Few restaurants face the double-edged sword of expectation confronting Paco’s Mexican Cuisine.
Since its roots are in Paco & John Mexican Diner — one of Fort Worth’s most beloved, discreet gems of a Mexican restaurant, which closed in 2015 — it has a built-in fan base expecting great things from the successor.
Well, rest easy, all you Paco & John fans.
The 2-month-old Paco’s Mexican Cuisine not only revives a few of the hybrid marriages of Mexican and French tastes that planted Paco & John on the local culinary map, but it also delivers a series of highly refined jaunts into the best of Mexican cooking.

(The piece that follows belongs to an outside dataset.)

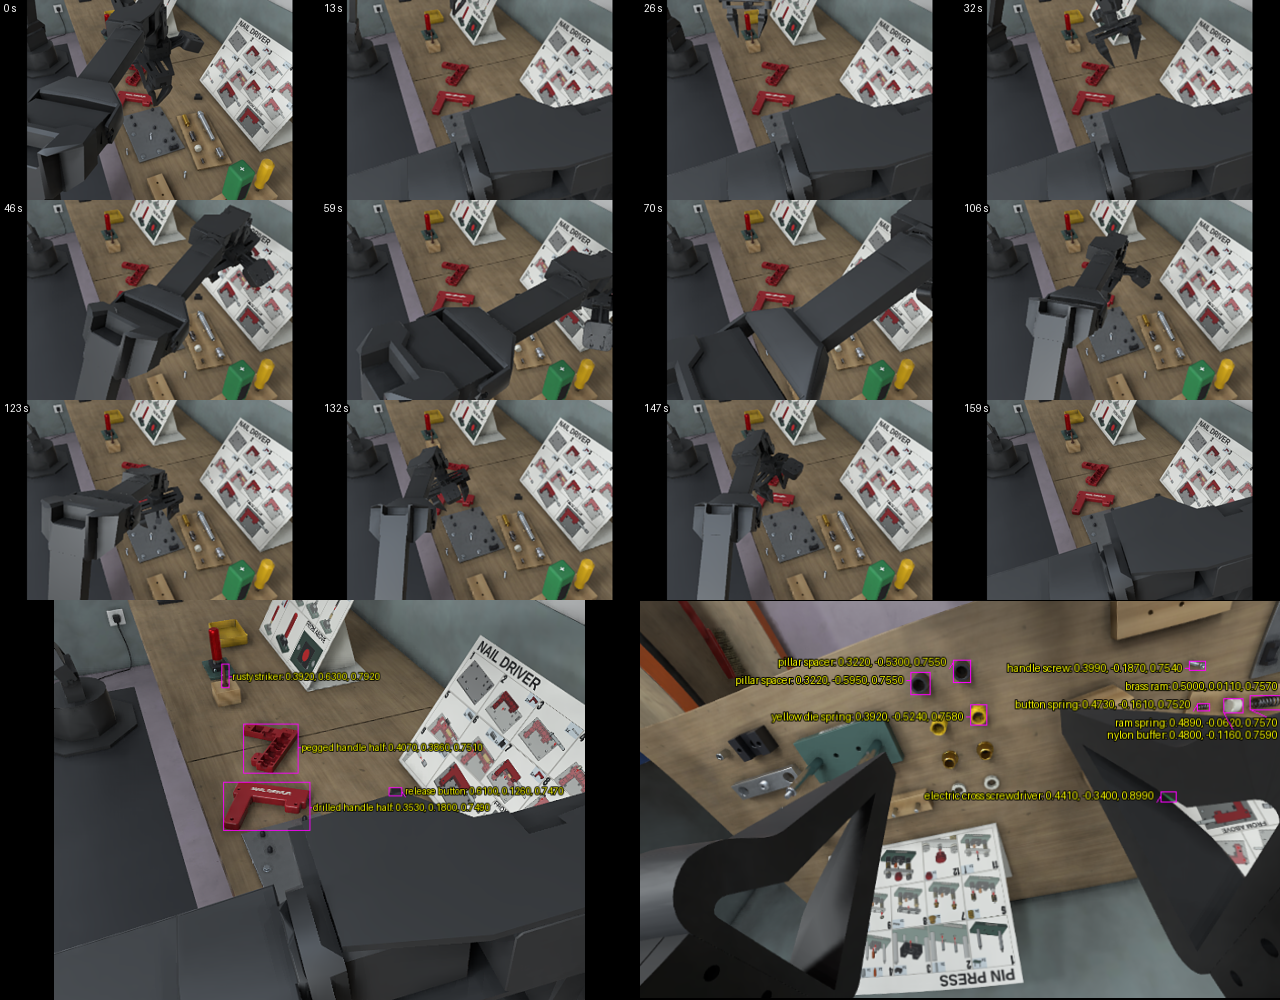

The key to Paco’s Mexican Cuisine’s success is continuity: Francisco Islas, who co-owned Paco & John with Bernard Tronche, the owner of Saint-Emilion (where Islas worked for 21 years), started Paco’s Mexican Cuisine after ending a seven-year run with Paco & John. Along with his wife, Bertha, the restaurant’s sauce mastermind, and his 22-year-old son, Francisco “Paco” Islas, who charmingly mans the front of the house, they moved into the West Magnolia space formerly occupied by Temaki Sushi and Nha Trang Vietnamese Cuisine.
The owners could have double-parked while staging their move-in, which took all of 2 1/2 weeks. They speedily adopted all of Nha Trang’s interior furnishings, down to the pale avocado wall color.
Paco’s Mexican Cuisine embraces the culinary heritage of Mexico’s Hidalgo province, specifically the city of Pachuca. Around the Hidalgo hearth, you’ll find a fervent love of the empanada and tlacoyos, the Aztec name for a tamale-like vessel made from homemade masa. Paco’s Mexican larder boasts cilantro, chorizo, duck and pork, green and red moles, onion, black beans, sour cream, and such cheeses as soft Chihuahua, queso fresco or the harder cotija.
Over the course of a single lunch, supplemented by a few select items from a recently debuted dinner menu, Paco’s proved to be one of Fort Worth’s most authentic purveyors of unpretentiously sophisticated Mexican dining.
And what better way to prove its bona fides than with a warming bowl of poblano-queso soup ($5.95), with poblano peppers augmented by strips of ripened avocado, playing off slices of roasted chicken and topped with snappy tortilla strips.
The dinner starter that immediately echoed the Franco-Mexican marriage often witnessed at Paco & John was the snail crepes ($6.95). Carefully chopped snails were tucked deep into a “crepe” envelope and floated in a shallow pool of scallion-colored, garlic-suffused oil.
The puerco al pastor torta ($7.95) was the kind of hulking sandwich that could easily feed two roamers at a boisterous street festival. The sandwich all but detonated with roasted pork flavor — no wonder, considering that the meat spent the night in a pineapple and onion bath.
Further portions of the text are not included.